The efficacy population included pediatric patients who achieved a therapeutic anti-Xa level (0.5 mg per day to 1 units/mL) in the 7-day dose adjustment period (N = 34). The median doses of FRAGMIN (units/kg) required to achieve a therapeutic anti-Xa level during the dose adjustment period are presented in Table 20. Therapeutic anti-Xa levels were achieved within a mean of 2.6 days (range: 1 days to 7 days).

At study completion, 21 patients (62%) achieved resolution of the qualifying VTE, 7 patients (21%) showed regression, 2 patients (6%) showed no change, and no patients showed progression of the qualifying VTE. One patient (3%) experienced a new VTE during the study while on treatment.

14.6 Neonatal Patients

The efficacy of FRAGMIN in neonatal patients is based on a retrospective, non-interventional, multi-center study in 16 neonatal patients with deep vein thrombosis. Of the 16 total patients, the median gestational age was 39.1 weeks and median age at first FRAGMIN dose was 13.5 days. Patients were treated with FRAGMIN for up to 3.5 months, with starting doses determined by weight.

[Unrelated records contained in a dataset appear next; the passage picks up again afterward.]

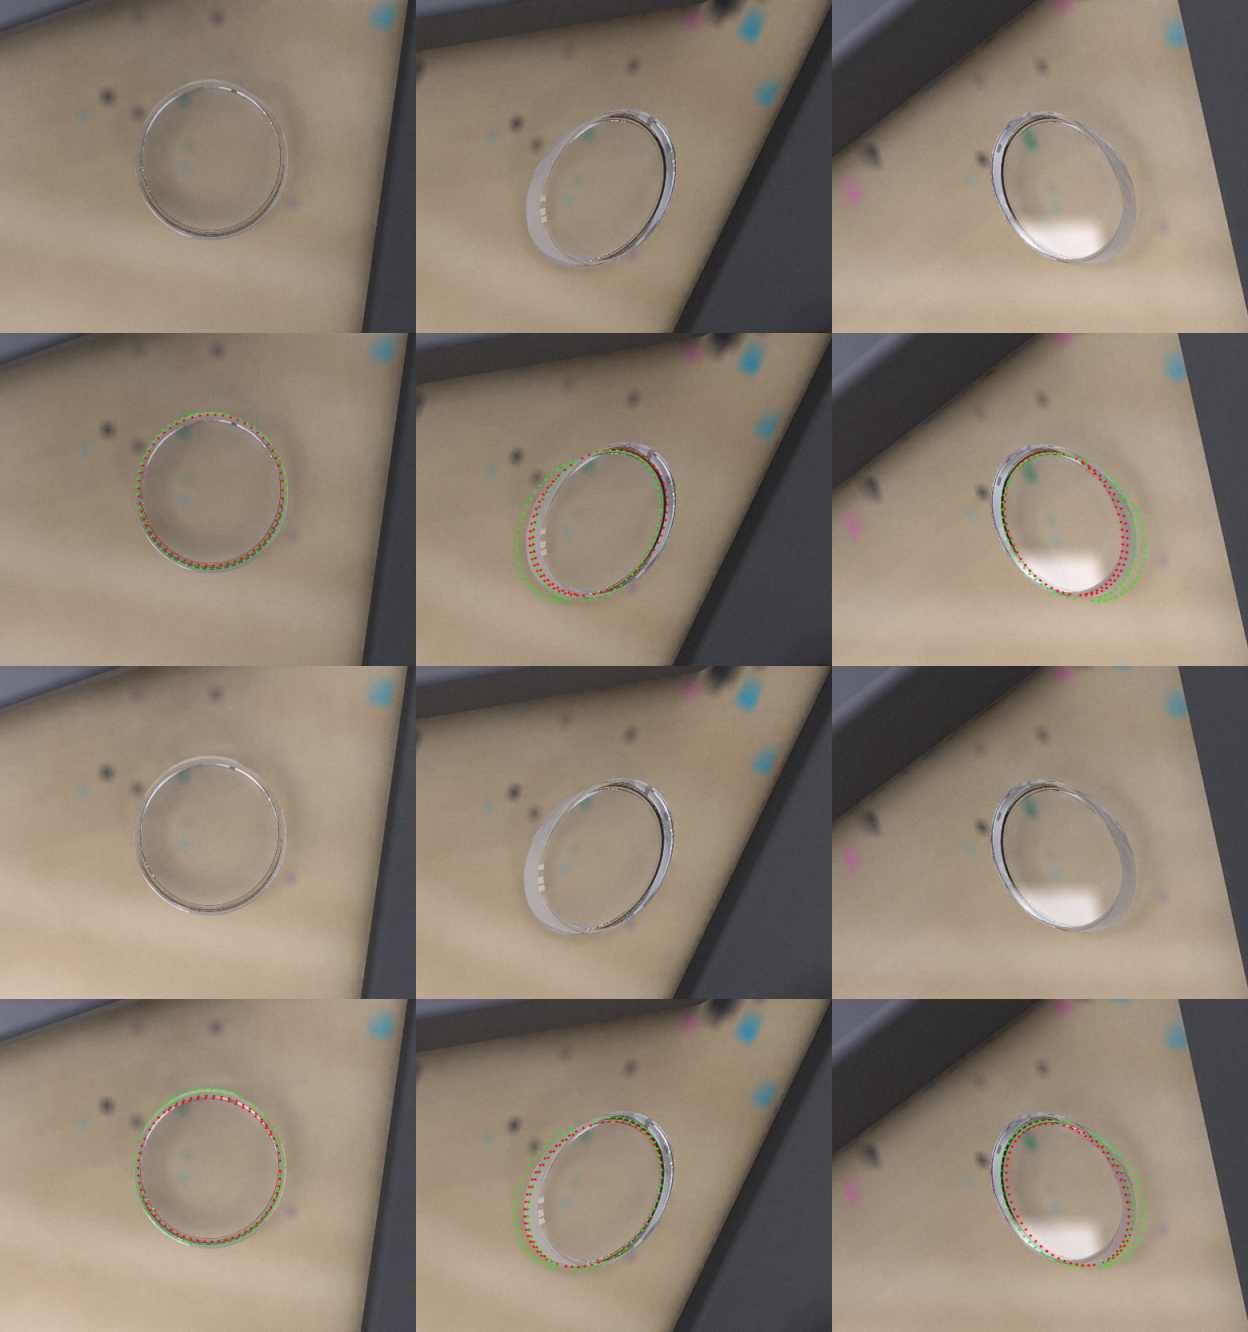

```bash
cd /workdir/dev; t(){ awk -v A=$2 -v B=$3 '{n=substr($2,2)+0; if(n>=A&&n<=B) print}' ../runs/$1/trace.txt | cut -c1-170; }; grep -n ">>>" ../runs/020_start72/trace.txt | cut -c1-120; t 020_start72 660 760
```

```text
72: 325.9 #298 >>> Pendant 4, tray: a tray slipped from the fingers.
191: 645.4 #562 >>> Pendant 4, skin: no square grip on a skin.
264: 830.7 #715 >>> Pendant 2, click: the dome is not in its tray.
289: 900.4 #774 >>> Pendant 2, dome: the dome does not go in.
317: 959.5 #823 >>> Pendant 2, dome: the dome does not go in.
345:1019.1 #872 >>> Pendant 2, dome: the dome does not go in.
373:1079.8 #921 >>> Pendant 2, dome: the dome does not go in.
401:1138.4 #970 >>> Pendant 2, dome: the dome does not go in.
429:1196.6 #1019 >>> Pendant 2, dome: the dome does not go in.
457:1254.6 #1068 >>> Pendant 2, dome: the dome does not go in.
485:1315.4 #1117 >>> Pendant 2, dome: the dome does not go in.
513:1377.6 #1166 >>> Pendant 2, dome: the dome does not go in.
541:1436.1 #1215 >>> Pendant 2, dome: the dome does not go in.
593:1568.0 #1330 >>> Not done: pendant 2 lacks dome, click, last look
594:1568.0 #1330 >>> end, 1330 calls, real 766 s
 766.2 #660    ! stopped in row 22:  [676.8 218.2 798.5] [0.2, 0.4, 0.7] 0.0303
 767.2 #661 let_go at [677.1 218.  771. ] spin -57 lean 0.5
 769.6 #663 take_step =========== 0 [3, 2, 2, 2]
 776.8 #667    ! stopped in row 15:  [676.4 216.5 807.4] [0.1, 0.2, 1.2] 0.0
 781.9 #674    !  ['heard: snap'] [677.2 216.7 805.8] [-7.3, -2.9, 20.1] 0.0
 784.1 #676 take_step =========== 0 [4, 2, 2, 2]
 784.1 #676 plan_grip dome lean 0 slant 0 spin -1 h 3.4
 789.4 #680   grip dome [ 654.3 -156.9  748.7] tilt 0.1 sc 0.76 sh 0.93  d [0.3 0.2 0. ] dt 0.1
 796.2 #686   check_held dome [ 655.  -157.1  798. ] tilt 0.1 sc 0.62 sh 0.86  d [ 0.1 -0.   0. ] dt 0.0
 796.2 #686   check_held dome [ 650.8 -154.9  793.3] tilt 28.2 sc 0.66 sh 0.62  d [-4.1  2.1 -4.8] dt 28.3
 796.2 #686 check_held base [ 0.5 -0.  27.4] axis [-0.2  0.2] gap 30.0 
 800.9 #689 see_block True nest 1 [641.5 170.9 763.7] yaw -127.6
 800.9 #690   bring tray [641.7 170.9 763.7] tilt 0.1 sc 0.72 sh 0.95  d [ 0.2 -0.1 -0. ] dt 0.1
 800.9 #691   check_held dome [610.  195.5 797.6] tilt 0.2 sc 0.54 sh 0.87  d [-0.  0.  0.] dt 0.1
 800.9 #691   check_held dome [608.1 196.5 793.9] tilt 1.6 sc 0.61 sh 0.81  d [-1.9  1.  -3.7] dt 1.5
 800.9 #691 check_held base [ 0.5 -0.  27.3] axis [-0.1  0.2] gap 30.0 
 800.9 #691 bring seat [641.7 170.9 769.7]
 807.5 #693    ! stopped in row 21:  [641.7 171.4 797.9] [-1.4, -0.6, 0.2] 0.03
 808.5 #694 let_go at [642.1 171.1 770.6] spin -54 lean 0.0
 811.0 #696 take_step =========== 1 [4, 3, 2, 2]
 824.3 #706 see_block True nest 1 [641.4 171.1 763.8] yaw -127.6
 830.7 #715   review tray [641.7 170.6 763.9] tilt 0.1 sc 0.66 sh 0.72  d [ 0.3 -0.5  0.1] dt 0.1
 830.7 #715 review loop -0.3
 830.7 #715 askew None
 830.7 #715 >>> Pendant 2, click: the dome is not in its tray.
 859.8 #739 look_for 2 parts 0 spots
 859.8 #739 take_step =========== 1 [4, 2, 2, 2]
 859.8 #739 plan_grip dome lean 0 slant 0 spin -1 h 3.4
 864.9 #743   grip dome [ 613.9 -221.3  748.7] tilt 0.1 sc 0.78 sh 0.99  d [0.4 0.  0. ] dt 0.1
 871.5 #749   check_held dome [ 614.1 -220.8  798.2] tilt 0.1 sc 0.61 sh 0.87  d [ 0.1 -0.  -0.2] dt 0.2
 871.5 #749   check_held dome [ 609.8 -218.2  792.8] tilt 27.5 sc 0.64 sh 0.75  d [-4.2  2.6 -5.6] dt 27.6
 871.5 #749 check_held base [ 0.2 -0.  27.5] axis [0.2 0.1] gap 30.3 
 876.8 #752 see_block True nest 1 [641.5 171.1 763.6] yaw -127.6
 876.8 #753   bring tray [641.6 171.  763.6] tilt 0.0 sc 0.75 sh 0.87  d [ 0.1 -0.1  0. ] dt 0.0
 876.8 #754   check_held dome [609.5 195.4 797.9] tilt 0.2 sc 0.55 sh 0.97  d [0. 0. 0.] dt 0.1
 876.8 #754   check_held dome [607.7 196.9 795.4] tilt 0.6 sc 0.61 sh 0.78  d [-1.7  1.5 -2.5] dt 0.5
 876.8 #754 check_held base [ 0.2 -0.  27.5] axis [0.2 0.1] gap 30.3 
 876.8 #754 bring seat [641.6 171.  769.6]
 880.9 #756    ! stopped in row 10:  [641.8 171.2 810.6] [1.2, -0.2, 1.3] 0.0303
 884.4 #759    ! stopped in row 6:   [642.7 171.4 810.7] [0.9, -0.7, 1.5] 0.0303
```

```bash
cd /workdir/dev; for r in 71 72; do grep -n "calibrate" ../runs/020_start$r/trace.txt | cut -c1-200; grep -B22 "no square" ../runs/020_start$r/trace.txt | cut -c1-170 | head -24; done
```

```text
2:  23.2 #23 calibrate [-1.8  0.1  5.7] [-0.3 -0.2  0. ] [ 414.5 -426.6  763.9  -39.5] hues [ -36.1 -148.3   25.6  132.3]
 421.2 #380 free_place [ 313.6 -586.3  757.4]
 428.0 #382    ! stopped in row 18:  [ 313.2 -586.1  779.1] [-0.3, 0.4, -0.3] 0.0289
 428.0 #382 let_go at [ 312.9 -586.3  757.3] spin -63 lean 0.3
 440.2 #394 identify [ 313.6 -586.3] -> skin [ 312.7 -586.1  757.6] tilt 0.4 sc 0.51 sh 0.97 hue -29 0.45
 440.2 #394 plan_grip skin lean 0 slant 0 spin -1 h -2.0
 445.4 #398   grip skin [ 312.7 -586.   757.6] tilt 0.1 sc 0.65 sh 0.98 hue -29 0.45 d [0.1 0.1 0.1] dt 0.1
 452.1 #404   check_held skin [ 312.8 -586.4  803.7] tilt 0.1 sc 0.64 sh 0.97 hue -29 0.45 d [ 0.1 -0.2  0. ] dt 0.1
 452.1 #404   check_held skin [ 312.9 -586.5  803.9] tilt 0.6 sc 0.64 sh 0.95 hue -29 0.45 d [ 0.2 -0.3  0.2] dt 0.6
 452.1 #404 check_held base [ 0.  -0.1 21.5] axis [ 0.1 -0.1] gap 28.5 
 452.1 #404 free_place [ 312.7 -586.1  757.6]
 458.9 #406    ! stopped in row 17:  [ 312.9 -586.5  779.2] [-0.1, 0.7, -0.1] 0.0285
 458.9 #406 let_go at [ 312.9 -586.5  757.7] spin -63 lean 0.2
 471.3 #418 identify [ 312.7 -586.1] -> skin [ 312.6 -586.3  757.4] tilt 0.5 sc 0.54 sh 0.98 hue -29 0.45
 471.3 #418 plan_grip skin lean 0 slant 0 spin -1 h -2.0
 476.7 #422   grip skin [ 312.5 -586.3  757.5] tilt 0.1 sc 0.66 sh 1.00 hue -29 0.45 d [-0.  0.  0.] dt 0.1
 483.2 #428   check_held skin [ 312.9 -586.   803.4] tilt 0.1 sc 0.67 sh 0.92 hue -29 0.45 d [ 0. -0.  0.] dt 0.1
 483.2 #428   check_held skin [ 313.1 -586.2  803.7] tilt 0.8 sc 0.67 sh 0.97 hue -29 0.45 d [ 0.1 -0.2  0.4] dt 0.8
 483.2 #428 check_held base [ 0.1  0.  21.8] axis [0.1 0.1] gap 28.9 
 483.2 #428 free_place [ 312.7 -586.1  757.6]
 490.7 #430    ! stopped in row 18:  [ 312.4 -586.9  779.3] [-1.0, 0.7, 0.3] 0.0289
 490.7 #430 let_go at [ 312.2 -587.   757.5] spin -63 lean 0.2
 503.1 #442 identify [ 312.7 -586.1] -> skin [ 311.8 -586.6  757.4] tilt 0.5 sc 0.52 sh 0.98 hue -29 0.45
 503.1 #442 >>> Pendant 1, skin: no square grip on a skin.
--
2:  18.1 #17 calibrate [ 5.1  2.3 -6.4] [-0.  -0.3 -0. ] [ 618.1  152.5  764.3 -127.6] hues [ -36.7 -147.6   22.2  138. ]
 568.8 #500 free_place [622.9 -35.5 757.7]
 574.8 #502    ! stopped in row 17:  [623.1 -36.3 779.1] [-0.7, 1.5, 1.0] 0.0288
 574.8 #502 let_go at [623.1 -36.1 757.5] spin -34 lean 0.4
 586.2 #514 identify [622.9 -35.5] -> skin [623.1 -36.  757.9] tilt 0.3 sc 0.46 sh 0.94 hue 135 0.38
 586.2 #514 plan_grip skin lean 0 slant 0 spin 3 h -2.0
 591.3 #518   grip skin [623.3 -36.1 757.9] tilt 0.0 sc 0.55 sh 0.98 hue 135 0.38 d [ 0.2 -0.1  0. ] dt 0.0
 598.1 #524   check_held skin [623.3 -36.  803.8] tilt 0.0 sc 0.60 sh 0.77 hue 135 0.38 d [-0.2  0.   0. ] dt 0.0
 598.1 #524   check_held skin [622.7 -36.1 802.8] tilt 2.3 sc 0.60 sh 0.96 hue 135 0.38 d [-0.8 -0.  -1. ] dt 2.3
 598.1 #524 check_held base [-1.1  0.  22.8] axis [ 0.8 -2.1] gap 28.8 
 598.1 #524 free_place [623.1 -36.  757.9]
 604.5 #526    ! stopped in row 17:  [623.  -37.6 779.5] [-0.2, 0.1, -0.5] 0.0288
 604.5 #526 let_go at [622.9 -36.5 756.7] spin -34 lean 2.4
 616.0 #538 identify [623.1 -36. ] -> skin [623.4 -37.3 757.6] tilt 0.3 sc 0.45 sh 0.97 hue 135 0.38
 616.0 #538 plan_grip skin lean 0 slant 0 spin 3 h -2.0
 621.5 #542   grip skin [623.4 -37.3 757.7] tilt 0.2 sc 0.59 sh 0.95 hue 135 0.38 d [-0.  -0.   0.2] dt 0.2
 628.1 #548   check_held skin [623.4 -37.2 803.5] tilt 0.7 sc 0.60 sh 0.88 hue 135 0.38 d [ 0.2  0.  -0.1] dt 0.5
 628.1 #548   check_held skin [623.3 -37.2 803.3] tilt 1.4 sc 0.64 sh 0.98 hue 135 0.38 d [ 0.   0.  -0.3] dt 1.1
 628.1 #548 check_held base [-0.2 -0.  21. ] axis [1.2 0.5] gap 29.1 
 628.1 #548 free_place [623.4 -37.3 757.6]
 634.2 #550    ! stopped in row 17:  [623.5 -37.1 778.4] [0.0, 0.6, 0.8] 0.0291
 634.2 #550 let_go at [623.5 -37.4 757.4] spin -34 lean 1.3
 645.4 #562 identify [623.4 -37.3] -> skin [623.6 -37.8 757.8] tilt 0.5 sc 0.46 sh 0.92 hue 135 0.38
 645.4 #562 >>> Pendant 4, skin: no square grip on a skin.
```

The efficacy of FRAGMIN was established by the achievement of VTE resolution and/or completion of FRAGMIN treatment and was supported by the number of patients with lack of VTE progression or new VTE.

The efficacy population included neonatal patients who completed a treatment course of FRAGMIN and/or achieved VTE resolution. The median starting dose of FRAGMIN and the median dose (units/kg) required to achieve a therapeutic anti-Xa level during the dose adjustment period are presented in Table 21. Therapeutic anti-Xa levels were documented for 8 of the 16 patients.

At the end of follow-up, resolution of the baseline VTE was documented for 4 patients (25%). No patients were reported to have either partial regression of the VTE or a new VTE. Of the remaining 12 patients, 1 patient (6%) switched to another anticoagulant after 3 days for an unknown reason (no adverse events related to FRAGMIN were documented) and 11 patients (69%) were reported to have completed their course of therapy.